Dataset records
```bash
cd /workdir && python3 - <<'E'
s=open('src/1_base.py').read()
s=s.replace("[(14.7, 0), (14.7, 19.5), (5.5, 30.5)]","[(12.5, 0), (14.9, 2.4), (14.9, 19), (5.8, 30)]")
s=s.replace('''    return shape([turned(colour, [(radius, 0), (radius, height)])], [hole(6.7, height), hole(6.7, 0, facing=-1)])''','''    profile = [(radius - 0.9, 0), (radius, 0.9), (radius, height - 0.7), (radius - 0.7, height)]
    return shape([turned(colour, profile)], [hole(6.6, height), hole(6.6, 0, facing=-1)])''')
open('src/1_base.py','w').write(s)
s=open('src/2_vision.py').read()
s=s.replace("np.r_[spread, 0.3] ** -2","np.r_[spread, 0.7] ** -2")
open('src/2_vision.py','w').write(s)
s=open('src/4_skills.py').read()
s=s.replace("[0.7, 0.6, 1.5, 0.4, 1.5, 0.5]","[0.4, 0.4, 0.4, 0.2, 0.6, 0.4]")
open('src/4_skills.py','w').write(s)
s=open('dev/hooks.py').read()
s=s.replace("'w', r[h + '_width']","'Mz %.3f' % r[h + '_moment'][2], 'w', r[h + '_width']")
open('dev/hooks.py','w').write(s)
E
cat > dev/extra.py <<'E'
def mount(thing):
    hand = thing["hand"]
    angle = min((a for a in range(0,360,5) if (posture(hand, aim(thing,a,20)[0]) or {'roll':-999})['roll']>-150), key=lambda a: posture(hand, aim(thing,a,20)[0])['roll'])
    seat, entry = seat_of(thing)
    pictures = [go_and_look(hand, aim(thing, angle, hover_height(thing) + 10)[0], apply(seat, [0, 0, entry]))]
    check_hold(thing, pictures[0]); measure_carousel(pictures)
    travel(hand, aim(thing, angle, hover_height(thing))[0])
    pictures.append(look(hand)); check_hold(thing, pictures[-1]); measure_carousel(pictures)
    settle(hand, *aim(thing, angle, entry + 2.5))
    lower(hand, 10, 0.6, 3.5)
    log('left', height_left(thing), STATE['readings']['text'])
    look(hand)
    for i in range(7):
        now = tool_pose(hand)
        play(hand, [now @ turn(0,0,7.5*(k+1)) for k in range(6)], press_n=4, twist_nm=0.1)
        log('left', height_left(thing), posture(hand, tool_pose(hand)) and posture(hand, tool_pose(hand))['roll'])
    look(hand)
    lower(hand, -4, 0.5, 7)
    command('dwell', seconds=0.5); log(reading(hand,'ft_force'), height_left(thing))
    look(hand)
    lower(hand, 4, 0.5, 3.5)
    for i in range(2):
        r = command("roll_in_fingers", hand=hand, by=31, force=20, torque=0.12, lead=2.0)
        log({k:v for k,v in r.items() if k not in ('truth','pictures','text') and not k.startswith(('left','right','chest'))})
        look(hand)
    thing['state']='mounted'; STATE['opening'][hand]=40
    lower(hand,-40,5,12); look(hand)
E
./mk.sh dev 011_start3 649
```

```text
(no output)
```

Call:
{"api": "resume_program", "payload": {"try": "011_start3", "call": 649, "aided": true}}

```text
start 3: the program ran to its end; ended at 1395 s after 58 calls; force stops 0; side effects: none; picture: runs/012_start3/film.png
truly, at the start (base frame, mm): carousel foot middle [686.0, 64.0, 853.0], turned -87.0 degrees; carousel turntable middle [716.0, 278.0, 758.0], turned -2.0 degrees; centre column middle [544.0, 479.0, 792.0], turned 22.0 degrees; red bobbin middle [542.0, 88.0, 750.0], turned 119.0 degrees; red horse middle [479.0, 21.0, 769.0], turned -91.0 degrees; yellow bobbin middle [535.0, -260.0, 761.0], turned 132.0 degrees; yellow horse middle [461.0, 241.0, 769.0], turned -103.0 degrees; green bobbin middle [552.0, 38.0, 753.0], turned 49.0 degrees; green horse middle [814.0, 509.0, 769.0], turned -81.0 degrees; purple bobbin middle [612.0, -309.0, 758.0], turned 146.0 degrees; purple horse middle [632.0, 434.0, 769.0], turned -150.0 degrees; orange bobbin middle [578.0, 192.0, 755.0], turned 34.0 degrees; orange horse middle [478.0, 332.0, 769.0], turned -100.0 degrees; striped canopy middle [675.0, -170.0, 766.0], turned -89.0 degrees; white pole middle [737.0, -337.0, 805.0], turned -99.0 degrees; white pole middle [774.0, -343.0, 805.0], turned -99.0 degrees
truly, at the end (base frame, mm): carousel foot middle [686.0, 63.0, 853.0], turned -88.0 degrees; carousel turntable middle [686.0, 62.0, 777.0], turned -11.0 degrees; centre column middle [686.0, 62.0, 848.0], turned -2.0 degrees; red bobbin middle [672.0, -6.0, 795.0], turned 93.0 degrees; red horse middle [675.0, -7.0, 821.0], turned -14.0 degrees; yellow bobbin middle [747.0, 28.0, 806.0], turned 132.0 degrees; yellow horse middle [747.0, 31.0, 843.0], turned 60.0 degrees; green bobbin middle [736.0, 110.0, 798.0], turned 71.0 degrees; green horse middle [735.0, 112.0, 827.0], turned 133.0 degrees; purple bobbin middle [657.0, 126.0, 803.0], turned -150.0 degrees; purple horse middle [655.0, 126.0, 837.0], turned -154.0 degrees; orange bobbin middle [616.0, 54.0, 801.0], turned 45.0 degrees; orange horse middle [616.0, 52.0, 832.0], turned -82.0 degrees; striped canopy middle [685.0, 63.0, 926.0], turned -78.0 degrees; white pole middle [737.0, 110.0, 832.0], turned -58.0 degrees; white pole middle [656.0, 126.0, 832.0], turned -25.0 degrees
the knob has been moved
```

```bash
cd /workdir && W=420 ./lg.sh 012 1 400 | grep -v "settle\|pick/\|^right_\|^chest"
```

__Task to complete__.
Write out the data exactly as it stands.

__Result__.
```bash
cd /workdir && python3 - <<'E'
s=open('src/1_base.py').read()
s=s.replace("[(14.7, 0), (14.7, 19.5), (5.5, 30.5)]","[(12.5, 0), (14.9, 2.4), (14.9, 19), (5.8, 30)]")
s=s.replace('''    return shape([turned(colour, [(radius, 0), (radius, height)])], [hole(6.7, height), hole(6.7, 0, facing=-1)])''','''    profile = [(radius - 0.9, 0), (radius, 0.9), (radius, height - 0.7), (radius - 0.7, height)]
    return shape([turned(colour, profile)], [hole(6.6, height), hole(6.6, 0, facing=-1)])''')
open('src/1_base.py','w').write(s)
s=open('src/2_vision.py').read()
s=s.replace("np.r_[spread, 0.3] ** -2","np.r_[spread, 0.7] ** -2")
open('src/2_vision.py','w').write(s)
s=open('src/4_skills.py').read()
s=s.replace("[0.7, 0.6, 1.5, 0.4, 1.5, 0.5]","[0.4, 0.4, 0.4, 0.2, 0.6, 0.4]")
open('src/4_skills.py','w').write(s)
s=open('dev/hooks.py').read()
s=s.replace("'w', r[h + '_width']","'Mz %.3f' % r[h + '_moment'][2], 'w', r[h + '_width']")
open('dev/hooks.py','w').write(s)
E
cat > dev/extra.py <<'E'
def mount(thing):
    hand = thing["hand"]
    angle = min((a for a in range(0,360,5) if (posture(hand, aim(thing,a,20)[0]) or {'roll':-999})['roll']>-150), key=lambda a: posture(hand, aim(thing,a,20)[0])['roll'])
    seat, entry = seat_of(thing)
    pictures = [go_and_look(hand, aim(thing, angle, hover_height(thing) + 10)[0], apply(seat, [0, 0, entry]))]
    check_hold(thing, pictures[0]); measure_carousel(pictures)
    travel(hand, aim(thing, angle, hover_height(thing))[0])
    pictures.append(look(hand)); check_hold(thing, pictures[-1]); measure_carousel(pictures)
    settle(hand, *aim(thing, angle, entry + 2.5))
    lower(hand, 10, 0.6, 3.5)
    log('left', height_left(thing), STATE['readings']['text'])
    look(hand)
    for i in range(7):
        now = tool_pose(hand)
        play(hand, [now @ turn(0,0,7.5*(k+1)) for k in range(6)], press_n=4, twist_nm=0.1)
        log('left', height_left(thing), posture(hand, tool_pose(hand)) and posture(hand, tool_pose(hand))['roll'])
    look(hand)
    lower(hand, -4, 0.5, 7)
    command('dwell', seconds=0.5); log(reading(hand,'ft_force'), height_left(thing))
    look(hand)
    lower(hand, 4, 0.5, 3.5)
    for i in range(2):
        r = command("roll_in_fingers", hand=hand, by=31, force=20, torque=0.12, lead=2.0)
        log({k:v for k,v in r.items() if k not in ('truth','pictures','text') and not k.startswith(('left','right','chest'))})
        look(hand)
    thing['state']='mounted'; STATE['opening'][hand]=40
    lower(hand,-40,5,12); look(hand)
E
./mk.sh dev 011_start3 649
```

```text
(no output)
```

Call:
{"api": "resume_program", "payload": {"try": "011_start3", "call": 649, "aided": true}}

```text
start 3: the program ran to its end; ended at 1395 s after 58 calls; force stops 0; side effects: none; picture: runs/012_start3/film.png
truly, at the start (base frame, mm): carousel foot middle [686.0, 64.0, 853.0], turned -87.0 degrees; carousel turntable middle [716.0, 278.0, 758.0], turned -2.0 degrees; centre column middle [544.0, 479.0, 792.0], turned 22.0 degrees; red bobbin middle [542.0, 88.0, 750.0], turned 119.0 degrees; red horse middle [479.0, 21.0, 769.0], turned -91.0 degrees; yellow bobbin middle [535.0, -260.0, 761.0], turned 132.0 degrees; yellow horse middle [461.0, 241.0, 769.0], turned -103.0 degrees; green bobbin middle [552.0, 38.0, 753.0], turned 49.0 degrees; green horse middle [814.0, 509.0, 769.0], turned -81.0 degrees; purple bobbin middle [612.0, -309.0, 758.0], turned 146.0 degrees; purple horse middle [632.0, 434.0, 769.0], turned -150.0 degrees; orange bobbin middle [578.0, 192.0, 755.0], turned 34.0 degrees; orange horse middle [478.0, 332.0, 769.0], turned -100.0 degrees; striped canopy middle [675.0, -170.0, 766.0], turned -89.0 degrees; white pole middle [737.0, -337.0, 805.0], turned -99.0 degrees; white pole middle [774.0, -343.0, 805.0], turned -99.0 degrees
truly, at the end (base frame, mm): carousel foot middle [686.0, 63.0, 853.0], turned -88.0 degrees; carousel turntable middle [686.0, 62.0, 777.0], turned -11.0 degrees; centre column middle [686.0, 62.0, 848.0], turned -2.0 degrees; red bobbin middle [672.0, -6.0, 795.0], turned 93.0 degrees; red horse middle [675.0, -7.0, 821.0], turned -14.0 degrees; yellow bobbin middle [747.0, 28.0, 806.0], turned 132.0 degrees; yellow horse middle [747.0, 31.0, 843.0], turned 60.0 degrees; green bobbin middle [736.0, 110.0, 798.0], turned 71.0 degrees; green horse middle [735.0, 112.0, 827.0], turned 133.0 degrees; purple bobbin middle [657.0, 126.0, 803.0], turned -150.0 degrees; purple horse middle [655.0, 126.0, 837.0], turned -154.0 degrees; orange bobbin middle [616.0, 54.0, 801.0], turned 45.0 degrees; orange horse middle [616.0, 52.0, 832.0], turned -82.0 degrees; striped canopy middle [685.0, 63.0, 926.0], turned -78.0 degrees; white pole middle [737.0, 110.0, 832.0], turned -58.0 degrees; white pole middle [656.0, 126.0, 832.0], turned -25.0 degrees
the knob has been moved
```

```bash
cd /workdir && W=420 ./lg.sh 012 1 400 | grep -v "settle\|pick/\|^right_\|^chest"
```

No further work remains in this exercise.